É preocupante que, cada vez mais, morram policiais no combate ao crime e às organizações criminosas sem que, efetivamente, sejam tomadas ações judiciais mais adequadas de controle da execução penal e implementadas políticas públicas que deem suporte social e avancem além da atividade policial, condição imprescindível para mudar as estatísticas de morte de policiais assassinados e melhorar indicadores de criminalidade.
A polícia é o front da sociedade no combate ao crime e suas organizações, com vistas ao tratamento da insegurança pública. Apura, investiga e relata. Entra, luta e sai de áreas de confronto e de riscos, muitas vezes, com irremediáveis perdas humanas. É um ciclo diário, contínuo, previsível, caro, violento, paliativo e, mesmo assim, não se avança um milímetro na questão da segurança pública para além da resposta policial e do obsoleto modelo poder-polícia-presídio.
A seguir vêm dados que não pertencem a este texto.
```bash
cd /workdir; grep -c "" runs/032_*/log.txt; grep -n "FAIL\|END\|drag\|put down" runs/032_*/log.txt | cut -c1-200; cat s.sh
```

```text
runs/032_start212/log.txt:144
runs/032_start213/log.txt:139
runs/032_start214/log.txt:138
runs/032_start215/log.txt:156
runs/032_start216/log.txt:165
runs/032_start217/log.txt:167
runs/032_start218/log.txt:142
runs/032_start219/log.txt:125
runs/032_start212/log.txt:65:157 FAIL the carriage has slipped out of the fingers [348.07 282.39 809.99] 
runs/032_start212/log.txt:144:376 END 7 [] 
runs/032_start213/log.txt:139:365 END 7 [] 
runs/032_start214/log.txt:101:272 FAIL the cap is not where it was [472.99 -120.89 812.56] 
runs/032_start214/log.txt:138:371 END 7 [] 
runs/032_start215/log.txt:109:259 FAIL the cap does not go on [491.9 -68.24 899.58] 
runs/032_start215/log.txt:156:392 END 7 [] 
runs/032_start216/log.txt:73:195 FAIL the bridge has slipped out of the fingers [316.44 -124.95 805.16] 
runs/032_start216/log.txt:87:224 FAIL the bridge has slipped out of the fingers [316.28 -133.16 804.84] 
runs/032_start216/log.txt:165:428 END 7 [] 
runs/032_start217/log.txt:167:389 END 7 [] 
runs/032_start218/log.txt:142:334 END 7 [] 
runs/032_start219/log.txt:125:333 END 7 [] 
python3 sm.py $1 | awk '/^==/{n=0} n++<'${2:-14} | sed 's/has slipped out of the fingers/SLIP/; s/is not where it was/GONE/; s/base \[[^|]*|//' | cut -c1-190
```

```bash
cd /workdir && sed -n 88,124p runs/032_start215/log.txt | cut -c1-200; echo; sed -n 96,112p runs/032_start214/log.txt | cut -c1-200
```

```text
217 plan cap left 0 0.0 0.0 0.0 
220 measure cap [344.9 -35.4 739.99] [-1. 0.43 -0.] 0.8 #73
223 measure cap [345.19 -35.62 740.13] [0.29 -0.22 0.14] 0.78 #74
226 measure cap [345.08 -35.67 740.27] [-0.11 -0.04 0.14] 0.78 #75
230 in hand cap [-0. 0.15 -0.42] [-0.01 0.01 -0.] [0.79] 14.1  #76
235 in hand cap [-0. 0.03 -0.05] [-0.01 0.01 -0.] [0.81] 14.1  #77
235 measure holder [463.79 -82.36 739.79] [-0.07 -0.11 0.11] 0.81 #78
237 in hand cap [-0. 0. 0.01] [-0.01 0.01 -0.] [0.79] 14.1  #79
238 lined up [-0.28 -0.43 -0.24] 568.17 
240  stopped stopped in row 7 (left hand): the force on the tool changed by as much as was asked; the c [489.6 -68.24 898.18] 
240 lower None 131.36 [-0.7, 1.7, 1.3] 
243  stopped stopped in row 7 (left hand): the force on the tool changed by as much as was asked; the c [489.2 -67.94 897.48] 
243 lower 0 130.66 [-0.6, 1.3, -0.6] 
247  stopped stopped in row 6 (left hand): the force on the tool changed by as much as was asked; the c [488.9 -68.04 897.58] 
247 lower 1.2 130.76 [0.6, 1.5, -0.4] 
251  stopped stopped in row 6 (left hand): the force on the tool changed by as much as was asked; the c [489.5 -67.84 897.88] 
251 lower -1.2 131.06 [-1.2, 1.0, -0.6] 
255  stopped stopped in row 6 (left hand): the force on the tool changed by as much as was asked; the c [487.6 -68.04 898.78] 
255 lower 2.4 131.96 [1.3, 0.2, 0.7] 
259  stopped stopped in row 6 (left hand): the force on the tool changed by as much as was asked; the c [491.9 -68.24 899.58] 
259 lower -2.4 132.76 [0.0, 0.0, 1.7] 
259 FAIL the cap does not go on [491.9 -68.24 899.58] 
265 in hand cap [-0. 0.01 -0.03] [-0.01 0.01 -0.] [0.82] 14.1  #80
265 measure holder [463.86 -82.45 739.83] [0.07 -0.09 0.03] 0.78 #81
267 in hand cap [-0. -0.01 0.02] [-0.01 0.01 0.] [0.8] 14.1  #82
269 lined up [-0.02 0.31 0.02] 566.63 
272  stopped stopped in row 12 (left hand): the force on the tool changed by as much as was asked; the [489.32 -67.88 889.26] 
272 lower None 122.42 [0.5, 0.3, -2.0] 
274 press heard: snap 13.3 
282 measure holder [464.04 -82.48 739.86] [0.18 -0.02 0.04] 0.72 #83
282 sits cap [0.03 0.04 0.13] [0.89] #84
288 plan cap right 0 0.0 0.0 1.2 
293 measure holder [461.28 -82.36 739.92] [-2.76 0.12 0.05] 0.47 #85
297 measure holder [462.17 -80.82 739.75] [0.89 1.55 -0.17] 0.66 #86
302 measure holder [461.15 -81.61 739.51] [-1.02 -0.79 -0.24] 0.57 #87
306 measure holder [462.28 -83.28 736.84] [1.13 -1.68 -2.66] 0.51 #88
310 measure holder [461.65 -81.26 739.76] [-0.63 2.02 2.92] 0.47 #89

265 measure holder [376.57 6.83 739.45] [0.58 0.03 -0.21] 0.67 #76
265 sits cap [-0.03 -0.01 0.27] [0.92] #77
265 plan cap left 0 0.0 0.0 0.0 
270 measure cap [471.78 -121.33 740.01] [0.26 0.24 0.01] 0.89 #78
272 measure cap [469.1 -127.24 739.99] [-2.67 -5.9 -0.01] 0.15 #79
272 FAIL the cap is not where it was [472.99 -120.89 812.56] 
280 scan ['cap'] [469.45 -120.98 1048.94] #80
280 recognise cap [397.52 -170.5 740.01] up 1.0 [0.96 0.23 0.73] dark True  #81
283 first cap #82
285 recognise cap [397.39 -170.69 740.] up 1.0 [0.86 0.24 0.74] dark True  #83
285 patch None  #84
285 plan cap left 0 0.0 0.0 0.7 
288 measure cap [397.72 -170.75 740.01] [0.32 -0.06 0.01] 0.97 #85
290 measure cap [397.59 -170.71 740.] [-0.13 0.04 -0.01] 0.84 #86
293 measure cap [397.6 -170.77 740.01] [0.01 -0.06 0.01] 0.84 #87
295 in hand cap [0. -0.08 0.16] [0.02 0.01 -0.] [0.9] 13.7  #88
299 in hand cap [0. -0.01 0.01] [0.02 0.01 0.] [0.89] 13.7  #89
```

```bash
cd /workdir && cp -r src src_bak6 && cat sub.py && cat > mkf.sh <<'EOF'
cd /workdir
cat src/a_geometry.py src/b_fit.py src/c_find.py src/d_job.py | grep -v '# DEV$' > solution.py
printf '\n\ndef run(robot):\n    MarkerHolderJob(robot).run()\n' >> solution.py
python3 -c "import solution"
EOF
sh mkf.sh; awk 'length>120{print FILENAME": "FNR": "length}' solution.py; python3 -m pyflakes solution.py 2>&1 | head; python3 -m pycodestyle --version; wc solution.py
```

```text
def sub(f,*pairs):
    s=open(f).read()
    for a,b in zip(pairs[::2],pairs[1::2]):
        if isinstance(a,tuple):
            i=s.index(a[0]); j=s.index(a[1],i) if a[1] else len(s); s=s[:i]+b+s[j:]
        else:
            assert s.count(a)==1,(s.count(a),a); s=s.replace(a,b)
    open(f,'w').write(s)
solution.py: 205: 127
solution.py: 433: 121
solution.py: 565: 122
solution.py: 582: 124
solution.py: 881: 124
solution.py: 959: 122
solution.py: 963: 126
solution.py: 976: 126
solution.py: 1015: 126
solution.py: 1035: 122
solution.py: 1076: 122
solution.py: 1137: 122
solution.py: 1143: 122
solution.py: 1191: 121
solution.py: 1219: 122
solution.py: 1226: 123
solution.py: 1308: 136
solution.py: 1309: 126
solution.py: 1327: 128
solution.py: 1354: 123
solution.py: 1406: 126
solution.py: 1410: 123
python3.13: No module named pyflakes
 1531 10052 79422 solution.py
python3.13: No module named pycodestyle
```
Obviamente, a polícia é necessária e dificilmente deixará de ser. Ela enfrenta, quase sempre, aquilo que não tem mais jeito no que concerne aos crimes e aos criminosos. Porém, a sociedade jamais estará segura se combater apenas os efeitos, as consequências e descuidar dos fatores que geram a violência ilegítima, o crime e a insegurança sistêmica. Indispensável, portanto, que ao lado da ação policial, seguindo-se a esta, haja a adequada ação social, tratando a vulnerabilidade extrema, resgatando o espaço antes dominado pela economia e cultura do crime, a fim de que o Estado ocupe o devido espaço público, recupere o território e passe a contar com a adesão da população. É o predomínio do modelo licitude-assistência-justiça, fundamental não apenas para suplantar a criminalidade como também impedir que as polícias funcionem apenas como “bucha de canhão”.
A lógica desse outro modelo implica em operar de forma clara e eficaz da seguinte forma: para cada ação, operação ou atividade policial, considerada de investigação e de enfrentamento mais complexo, tem que haver a correspondente ação social e assistencial à família do envolvido e à comunidade alvo, na qual se deu a ocorrência ou a operação de polícia, com ou sem prisões e confrontos. Quer-se, com isso, tratar da família e da comunidade alvo, a fim de que estas não continuem a ser cooptadas, recrutadas, patrocinadas pelas organizações criminosas nem sirvam de celeiro de mão de obra à economia do crime. O modelo licitude-assistência-justiça é decorrência básica do que dispõe a Constituição Federal brasileira acerca da segurança pública quando não sujeita a uma interpretação limitadora do art. 144/CF, mas que também é atenta à segurança disposta nos artigos 5° e 6° da mesma Carta política.
Do contrário, sem tratar das famílias e das comunidades alvos, incluindo-as em programas de educação, lazer e ocupação formativa de tempo integral, trabalhando desde as crianças aos adultos jovens, dificilmente se poderão romper os laços com a economia e a cultura do crime, vez que por muito tempo foram por estas condicionadas e ordenadas. Tome-se, por exemplo, o caso das UPP’s, nas quais se instala a polícia, mas sem ações sociais articuladas e capilarizadas na comunidade e junto às famílias, permite-se que, com o tempo, a economia do crime volte a se reorganizar, dessa vez, adaptando-se ao contexto das UPP’s, voltando a dominar a área. Os altos investimentos realizados no combate à insegurança vão se tornando ineficazes, onerando ainda mais a coletividade. E a consequência da inércia governamental, por conta da ausência de políticas públicas sociais e institucionais voltadas às famílias e às comunidades alvos, é a manutenção do retrógrado modelo poder-polícia-presídio, que faz inúmeras vítimas: pessoas inocentes, a sociedade, a ordem pública e principalmente os próprios policiais.
Estatísticas oficiais informam que, no Brasil, um policial é morto a cada 32 horas. É uma média bastante alta quando comparada a países como os EUA, pois para cada policial americano morrem seis brasileiros. Nos últimos anos, a partir de 2010, tem ocorrido crescente número de polícias assassinados em decorrência da luta contra o crime e contra as facções criminosas. Em São Paulo e no Rio de Janeiro, ocorrem muitos homicídios na folga destes policiais. Semana passada, em Manaus, ocorreu a execução do Delegado de Polícia, Oscar Cardoso, e, no Rio de Janeiro, do subcomandante da UPP da Vila Cruzeiro, Leidson Acácio, alvejado fatalmente aos de 27 anos.
Ser policial, no Brasil, está se tornando algo de altíssimo risco – uma questão extrema de matar ou morrer em qualquer situação. Um processo de radicalização da violência criminosa e da insegurança pública que é preciso frear e reverter urgentemente. Por conta disso, enfim, é essencial superar o velho modelo. E preservar a vida de muitos cidadãos inocentes e profissionais que atuam nas polícias estaduais e federais.